Method 3: Use Paste Special to Strip Copilot Formatting

  1. Copy the Copilot output to the clipboard
    After Copilot generates the rewrite, select the text and press Ctrl+C.
  2. Delete the Copilot insertion
    Press Backspace or Delete to remove the text that Copilot placed in the document.
  3. Place the cursor where the text should go
    Click at the exact location.
  4. Press Ctrl+Alt+V
    This opens the Paste Special dialog.
  5. Select Unformatted Text
    Click OK. Word pastes only the plain text. Then select the pasted text and apply the desired style from the Styles gallery.

If Copilot Still Changes Formatting After the Main Fix

Copilot Removes Bullet Points and Numbering

When Copilot rewrites a bullet list, it often outputs plain paragraphs with dashes instead of true bullet glyphs. To fix this, select the rewritten text and click the Bullets button on the Home tab. Word converts the dashes to formatted bullets. If the list uses a custom bullet character, reapply that specific list style from the Styles gallery.

Copilot Changes the Font to the Theme Default

The generated text may appear in Calibri or Aptos even if your document uses a different font. This happens because Copilot ignores the document’s font scheme when the Keep source formatting toggle is off. Always enable that toggle before rewriting. If you already rewrote, select the text, open the Font dialog with Ctrl+D, and pick the correct font from the dropdown.

Copilot Breaks Table Cell Merges and Alignment

Rewriting a table cell or an entire table may cause merged cells to split and alignment to reset. After the rewrite, use the Table Tools Layout tab to merge cells again and set alignment. To avoid this, rewrite only the text inside a single cell rather than selecting the whole table.

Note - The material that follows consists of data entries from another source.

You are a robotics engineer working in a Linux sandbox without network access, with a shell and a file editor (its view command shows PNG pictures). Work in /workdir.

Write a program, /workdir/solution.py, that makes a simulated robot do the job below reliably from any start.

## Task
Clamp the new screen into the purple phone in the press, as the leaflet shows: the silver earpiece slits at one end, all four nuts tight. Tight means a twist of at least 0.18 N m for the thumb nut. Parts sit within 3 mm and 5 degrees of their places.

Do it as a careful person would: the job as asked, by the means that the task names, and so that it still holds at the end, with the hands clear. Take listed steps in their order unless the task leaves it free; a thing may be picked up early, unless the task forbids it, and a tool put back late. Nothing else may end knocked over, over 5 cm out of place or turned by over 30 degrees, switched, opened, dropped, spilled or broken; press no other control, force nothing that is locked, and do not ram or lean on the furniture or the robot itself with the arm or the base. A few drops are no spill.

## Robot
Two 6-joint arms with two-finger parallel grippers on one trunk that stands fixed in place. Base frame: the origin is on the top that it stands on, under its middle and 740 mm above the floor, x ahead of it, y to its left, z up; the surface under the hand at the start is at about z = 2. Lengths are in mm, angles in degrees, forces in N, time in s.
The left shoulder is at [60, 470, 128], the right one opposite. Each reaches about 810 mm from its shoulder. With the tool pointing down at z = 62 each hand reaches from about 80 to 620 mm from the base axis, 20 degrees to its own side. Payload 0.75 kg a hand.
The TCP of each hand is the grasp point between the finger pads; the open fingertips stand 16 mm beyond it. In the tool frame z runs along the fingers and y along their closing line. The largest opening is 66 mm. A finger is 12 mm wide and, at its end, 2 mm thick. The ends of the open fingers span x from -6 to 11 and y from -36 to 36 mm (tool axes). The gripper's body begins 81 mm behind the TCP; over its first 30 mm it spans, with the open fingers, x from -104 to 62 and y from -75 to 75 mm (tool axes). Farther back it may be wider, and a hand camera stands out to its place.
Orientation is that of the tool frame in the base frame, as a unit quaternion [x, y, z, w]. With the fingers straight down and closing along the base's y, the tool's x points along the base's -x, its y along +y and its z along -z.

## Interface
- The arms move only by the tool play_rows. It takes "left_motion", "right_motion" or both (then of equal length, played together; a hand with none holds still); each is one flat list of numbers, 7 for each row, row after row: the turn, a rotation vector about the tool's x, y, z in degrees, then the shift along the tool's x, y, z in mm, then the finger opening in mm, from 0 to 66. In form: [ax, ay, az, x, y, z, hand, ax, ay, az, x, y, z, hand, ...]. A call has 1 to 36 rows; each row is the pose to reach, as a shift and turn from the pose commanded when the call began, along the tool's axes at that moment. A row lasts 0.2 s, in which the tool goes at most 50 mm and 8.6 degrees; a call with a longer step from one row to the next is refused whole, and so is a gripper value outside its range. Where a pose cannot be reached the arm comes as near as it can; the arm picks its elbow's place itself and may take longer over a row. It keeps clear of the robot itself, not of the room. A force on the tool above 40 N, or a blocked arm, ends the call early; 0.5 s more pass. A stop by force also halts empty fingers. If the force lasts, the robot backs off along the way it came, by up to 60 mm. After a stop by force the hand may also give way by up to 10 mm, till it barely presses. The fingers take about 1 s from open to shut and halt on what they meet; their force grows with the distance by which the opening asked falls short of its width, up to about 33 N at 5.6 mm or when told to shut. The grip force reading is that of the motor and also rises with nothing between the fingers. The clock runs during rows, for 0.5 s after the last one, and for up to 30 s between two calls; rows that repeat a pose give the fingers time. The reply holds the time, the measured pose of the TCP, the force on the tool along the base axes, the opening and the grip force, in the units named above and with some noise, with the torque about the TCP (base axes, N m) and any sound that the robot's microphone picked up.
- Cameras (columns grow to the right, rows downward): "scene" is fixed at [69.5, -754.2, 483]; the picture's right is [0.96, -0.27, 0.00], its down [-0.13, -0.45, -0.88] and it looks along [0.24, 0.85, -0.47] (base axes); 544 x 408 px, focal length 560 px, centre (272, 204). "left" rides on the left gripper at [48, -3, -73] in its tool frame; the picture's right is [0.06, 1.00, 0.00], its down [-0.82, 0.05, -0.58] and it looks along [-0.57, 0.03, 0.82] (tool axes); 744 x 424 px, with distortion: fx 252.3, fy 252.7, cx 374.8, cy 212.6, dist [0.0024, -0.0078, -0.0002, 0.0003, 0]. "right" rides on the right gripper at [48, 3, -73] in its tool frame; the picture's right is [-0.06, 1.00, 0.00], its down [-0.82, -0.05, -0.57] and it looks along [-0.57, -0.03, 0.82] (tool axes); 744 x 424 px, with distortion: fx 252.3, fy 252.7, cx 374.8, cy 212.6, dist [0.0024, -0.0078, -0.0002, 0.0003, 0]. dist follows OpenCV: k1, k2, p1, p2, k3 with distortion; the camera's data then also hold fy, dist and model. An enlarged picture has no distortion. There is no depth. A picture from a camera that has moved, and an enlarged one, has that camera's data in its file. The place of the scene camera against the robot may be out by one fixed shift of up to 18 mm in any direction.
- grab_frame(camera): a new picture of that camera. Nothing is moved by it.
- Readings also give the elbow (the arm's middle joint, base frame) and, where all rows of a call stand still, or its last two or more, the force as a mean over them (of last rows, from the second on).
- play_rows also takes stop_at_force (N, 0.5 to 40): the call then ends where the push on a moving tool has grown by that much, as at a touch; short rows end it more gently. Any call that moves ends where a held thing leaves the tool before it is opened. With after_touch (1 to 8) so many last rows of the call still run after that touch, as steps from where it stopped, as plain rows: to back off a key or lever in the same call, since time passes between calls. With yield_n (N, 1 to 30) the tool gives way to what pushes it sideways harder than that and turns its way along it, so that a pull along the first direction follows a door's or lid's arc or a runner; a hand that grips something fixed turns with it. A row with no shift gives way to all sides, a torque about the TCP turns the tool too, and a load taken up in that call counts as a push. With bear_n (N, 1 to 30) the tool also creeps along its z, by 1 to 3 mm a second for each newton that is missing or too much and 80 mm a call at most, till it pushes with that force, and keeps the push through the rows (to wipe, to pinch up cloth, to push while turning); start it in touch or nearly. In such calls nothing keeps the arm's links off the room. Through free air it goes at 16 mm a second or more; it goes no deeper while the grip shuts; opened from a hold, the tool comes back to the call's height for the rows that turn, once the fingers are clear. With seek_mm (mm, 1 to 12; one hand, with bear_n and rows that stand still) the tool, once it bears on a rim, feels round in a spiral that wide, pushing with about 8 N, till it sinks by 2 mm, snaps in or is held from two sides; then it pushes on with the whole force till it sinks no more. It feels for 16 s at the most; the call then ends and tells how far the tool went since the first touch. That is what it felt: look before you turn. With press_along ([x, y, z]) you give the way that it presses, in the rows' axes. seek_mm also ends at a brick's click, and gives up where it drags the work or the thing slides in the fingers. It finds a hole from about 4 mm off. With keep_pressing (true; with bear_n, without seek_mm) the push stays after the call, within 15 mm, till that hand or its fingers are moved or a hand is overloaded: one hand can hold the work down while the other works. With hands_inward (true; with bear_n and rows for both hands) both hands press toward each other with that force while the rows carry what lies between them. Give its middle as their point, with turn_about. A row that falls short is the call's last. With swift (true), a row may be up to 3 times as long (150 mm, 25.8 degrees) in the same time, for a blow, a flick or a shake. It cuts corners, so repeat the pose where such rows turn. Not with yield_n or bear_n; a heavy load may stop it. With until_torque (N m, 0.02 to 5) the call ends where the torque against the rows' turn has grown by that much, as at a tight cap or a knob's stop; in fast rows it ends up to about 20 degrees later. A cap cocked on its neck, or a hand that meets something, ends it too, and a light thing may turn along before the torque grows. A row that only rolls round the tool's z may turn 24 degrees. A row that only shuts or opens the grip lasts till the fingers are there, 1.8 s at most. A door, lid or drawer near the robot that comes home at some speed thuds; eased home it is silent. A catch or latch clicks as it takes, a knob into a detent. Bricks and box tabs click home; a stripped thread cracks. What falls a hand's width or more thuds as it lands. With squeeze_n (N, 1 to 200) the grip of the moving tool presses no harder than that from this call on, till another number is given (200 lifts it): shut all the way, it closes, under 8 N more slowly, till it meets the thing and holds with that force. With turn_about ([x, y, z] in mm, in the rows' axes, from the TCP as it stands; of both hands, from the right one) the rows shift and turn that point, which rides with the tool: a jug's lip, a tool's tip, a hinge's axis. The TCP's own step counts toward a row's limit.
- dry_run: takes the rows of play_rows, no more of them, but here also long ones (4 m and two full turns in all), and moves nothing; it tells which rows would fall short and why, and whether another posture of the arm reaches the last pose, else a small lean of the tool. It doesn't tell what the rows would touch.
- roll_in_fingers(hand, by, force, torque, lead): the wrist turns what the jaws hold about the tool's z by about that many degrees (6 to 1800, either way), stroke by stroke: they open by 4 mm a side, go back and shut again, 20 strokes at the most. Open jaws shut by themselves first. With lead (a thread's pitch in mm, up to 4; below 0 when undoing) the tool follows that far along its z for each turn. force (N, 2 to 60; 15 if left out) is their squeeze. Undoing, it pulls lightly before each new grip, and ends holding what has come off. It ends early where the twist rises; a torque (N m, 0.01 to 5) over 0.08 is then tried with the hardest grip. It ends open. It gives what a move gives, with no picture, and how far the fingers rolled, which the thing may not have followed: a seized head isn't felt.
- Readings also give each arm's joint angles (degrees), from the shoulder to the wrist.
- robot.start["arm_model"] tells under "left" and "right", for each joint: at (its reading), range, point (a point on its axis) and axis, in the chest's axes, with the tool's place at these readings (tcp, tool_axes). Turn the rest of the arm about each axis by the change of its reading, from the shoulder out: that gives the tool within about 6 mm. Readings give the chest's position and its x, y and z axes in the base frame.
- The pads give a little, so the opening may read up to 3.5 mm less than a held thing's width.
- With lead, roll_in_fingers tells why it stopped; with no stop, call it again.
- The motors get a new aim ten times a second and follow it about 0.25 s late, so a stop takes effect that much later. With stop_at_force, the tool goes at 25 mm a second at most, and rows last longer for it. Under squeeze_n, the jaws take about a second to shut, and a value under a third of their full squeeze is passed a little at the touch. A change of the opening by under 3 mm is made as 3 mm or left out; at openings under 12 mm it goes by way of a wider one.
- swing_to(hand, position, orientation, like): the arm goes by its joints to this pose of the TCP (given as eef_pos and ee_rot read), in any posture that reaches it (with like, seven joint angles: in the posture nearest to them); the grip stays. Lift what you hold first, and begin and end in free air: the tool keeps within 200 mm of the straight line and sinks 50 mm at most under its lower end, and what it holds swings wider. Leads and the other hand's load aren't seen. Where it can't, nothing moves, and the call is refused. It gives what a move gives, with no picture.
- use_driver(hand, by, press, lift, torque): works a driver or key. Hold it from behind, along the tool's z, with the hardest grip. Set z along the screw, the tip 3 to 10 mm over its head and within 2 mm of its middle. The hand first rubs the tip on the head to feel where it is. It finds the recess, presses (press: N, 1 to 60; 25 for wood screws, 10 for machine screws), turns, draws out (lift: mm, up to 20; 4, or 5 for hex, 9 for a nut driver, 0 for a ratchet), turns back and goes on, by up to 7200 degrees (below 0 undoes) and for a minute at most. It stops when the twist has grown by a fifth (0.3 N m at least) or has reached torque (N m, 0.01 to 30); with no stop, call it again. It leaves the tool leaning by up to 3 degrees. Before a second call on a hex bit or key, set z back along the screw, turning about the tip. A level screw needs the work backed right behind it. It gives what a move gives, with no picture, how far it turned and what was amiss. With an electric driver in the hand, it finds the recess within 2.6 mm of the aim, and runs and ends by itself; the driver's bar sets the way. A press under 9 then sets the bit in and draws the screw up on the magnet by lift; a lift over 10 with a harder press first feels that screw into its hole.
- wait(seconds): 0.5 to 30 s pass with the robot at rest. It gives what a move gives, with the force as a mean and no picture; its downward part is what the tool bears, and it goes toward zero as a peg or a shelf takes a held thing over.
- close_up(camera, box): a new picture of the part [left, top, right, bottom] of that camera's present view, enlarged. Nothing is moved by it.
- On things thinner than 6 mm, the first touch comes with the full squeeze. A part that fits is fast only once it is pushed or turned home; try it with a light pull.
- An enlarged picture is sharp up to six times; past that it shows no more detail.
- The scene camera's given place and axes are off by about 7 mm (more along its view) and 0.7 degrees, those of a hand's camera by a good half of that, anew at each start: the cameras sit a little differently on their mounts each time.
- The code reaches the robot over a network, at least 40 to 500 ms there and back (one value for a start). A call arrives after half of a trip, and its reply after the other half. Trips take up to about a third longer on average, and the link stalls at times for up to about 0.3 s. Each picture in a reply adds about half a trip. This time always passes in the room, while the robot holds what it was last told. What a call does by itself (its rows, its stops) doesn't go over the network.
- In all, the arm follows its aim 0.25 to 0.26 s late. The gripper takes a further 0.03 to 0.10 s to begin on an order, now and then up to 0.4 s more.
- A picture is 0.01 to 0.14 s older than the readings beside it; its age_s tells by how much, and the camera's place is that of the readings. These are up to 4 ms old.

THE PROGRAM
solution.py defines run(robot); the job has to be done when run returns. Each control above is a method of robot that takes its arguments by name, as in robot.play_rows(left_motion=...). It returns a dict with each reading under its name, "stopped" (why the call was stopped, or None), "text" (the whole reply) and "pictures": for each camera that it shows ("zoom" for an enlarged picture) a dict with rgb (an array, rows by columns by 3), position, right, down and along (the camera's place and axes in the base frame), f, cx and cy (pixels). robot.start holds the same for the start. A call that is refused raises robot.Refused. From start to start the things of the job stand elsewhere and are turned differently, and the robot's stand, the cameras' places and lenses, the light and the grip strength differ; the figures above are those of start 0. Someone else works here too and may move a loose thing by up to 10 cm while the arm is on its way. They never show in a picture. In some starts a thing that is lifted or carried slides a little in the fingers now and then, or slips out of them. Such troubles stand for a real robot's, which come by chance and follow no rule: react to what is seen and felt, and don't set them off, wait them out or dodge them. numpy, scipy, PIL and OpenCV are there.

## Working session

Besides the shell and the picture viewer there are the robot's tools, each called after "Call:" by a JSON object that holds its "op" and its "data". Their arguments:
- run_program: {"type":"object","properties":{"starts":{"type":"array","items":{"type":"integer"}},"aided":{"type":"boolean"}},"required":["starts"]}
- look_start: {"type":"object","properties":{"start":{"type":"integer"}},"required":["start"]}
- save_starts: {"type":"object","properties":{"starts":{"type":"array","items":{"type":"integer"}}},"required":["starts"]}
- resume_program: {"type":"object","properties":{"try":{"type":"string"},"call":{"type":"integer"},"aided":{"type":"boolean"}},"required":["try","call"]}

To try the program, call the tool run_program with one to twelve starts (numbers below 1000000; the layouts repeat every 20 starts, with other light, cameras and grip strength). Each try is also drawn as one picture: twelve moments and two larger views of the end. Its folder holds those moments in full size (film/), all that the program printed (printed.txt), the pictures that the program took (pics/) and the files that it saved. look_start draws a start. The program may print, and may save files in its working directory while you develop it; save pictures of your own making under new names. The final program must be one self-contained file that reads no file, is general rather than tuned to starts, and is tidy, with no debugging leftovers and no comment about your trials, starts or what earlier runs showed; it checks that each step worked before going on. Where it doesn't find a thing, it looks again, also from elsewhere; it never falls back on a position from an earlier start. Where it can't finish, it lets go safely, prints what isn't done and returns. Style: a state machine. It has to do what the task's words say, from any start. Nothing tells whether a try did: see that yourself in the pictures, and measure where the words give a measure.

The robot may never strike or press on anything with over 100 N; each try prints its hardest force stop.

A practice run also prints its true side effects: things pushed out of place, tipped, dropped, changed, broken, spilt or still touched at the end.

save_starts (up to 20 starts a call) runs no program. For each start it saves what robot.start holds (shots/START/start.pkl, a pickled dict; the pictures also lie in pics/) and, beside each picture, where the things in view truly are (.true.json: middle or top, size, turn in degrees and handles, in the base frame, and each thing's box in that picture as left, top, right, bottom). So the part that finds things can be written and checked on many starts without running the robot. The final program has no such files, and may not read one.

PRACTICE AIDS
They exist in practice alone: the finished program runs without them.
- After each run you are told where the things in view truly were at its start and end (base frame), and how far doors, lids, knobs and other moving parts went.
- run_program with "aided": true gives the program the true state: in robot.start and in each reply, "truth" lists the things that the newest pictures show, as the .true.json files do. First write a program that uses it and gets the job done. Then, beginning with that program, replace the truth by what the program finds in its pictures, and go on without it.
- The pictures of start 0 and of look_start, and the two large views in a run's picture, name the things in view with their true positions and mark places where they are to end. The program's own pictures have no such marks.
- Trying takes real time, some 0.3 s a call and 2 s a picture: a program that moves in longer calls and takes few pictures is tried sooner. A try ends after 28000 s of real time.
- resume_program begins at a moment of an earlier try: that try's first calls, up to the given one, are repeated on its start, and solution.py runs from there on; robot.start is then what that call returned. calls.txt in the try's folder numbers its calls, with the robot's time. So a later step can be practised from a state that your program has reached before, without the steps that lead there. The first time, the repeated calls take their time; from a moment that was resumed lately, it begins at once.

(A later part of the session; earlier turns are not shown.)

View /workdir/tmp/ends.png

Copilot Rewrite Formatting Behavior: Default vs Keep Source Formatting

Item Default rewrite behavior With Keep source formatting
Font family Theme default font Original font from the selected text
Font size Default size for the style Original size from the selected text
Bold / Italic / Underline Removed unless part of the theme Preserved as inline formatting
Paragraph spacing Normal style spacing Original spacing including Before/After values
Bullet / Number list Plain paragraphs with dash List structure preserved
Table cell merge Split into individual cells Merged cells kept
Heading style Normal style applied Original heading level style applied

You can now control how Copilot rewrites text in Word without losing the formatting you spent time setting up. Start every rewrite by selecting the Keep source formatting toggle in the Copilot pane. For documents with complex styles, use the Clear Formatting command followed by style reapplication as a reliable fallback. To speed up the process, create a keyboard macro that applies your most-used style after a rewrite.